Think of it like this – a block has 10 transactions on it. A new transaction is added to this block. The record of this new transaction is added to every participant and the entire chain of blocks, i.e., the blockchain.

What does this mean?

It means that with every transaction added, the blockchain becomes more and more secure. If someone with bad intent wanted to mess with one entry, they would have to do it across the entire blockchain; otherwise, the blockchain will not accept the action.

Five reasons why Bitcoin is not a Ponzi scheme

    1. Ponzi schemes emphasize recruiting new investors because they need new investors’ money to pay off older ones. Bitcoin, on the other hand, does not recruit at all. Bitcoin mining, whereby miners earn Bitcoin by verifying blockchain transactions, is voluntary and is extremely expensive to do.
    2. No Ponzi scheme has an underlying genuine product or service. Bitcoin is hard-won.
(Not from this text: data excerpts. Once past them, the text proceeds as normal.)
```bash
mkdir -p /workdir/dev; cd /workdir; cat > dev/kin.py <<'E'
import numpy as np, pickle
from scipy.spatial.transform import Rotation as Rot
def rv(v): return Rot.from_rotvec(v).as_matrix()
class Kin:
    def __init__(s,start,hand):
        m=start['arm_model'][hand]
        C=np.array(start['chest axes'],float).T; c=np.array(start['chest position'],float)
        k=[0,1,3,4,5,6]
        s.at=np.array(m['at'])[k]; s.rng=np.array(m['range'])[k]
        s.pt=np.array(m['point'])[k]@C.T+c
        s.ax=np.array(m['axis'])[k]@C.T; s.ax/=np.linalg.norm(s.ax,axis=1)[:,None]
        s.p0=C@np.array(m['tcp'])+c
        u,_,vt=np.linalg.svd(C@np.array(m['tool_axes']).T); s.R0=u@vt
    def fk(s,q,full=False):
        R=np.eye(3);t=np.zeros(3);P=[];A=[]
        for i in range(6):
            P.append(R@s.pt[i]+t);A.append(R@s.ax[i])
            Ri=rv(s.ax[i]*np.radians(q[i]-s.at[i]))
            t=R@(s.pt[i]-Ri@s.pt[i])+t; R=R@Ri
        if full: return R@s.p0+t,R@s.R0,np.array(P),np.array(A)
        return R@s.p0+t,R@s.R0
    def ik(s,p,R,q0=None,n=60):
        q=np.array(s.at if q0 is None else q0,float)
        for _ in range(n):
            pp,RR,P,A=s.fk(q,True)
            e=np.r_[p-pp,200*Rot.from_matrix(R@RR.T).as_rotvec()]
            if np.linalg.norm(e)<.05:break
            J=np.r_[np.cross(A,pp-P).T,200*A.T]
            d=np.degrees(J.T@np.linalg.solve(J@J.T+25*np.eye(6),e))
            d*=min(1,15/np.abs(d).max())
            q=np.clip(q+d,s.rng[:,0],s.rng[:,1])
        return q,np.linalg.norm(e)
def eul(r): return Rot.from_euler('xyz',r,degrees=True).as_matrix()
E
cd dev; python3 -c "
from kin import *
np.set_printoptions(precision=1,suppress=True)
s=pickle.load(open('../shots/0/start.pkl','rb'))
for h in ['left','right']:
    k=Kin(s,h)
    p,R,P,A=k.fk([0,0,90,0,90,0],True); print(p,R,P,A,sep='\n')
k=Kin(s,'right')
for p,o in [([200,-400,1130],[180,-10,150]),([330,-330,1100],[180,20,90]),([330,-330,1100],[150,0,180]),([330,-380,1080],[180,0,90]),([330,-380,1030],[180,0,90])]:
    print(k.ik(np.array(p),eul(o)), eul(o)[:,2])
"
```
The blockchain is where you mine, and you earn.
    3. Ponzi schemes promise high returns because they have to. Only this carrot can attract new investors. Bitcoin does not guarantee high returns; it follows the basic demand-supply dynamic of the market. It could be that your Bitcoin will be worth a lot in a short time period, but there is no promise or guarantee. The market decides its value, pure and simple.
    4. Passive income is a great attraction touted by Ponzi schemes. All you have to do is bring in three to six investors, and you start earning when those people earn. You sit back and rake in the moolah. With Bitcoin, there is no such thing as passive income. You may hold on to your Bitcoin and watch it grow in value as per market movements, but you have no control over its value.
    5. If you have been part of a Ponzi scheme, you will know this: the commission structure is never clear to you. It is not a bug but a feature of the scheme. It is made purposefully dense so that you either give up explaining it to your friends or you bring in the “expert,” i.e., the Ponzi artist, who will use a lot of fancy words to say precisely nothing. But, Bitcoin doesn’t do commissions. It is a peer-to-peer electronic cash system that gets more and more secure as more and more transactions happen on the blockchain.

Has there been any cryptocurrency that has actually been a Ponzi scheme?

Unfortunately, the answer is yes. 

OneCoin, a supposed cryptocurrency founded in 2014, was indeed a Ponzi scheme. It promised investors tokens that could be used to mine OneCoin from a supposed total of 120 billion.

Investors won these tokens selling educational products (most of which were heavily plagiarized) to other investors, and so on. But, little did they know that OneCoin was not on any blockchain.

Bottom Line

Bitcoin and blockchain technology promise to be a huge part of commerce and economics in the coming years. Cryptocurrencies like Bitcoin and the Ethereum blockchain-based Ether are taking on the role of wealth storage. Thus, supplanting currencies like the US dollar.

Bitcoin is very attractive to high-value purchases like art or real estate as a secure form of currency. Its blockchain foundation provides for ownership rights and clarity. We are looking at just the start of the crypto revolution. Bring it on!

P.S: KuberVerse is an educational initiative. Anything expressed here directly or indirectly is not investment advice. And we ask you to do your own research before investing.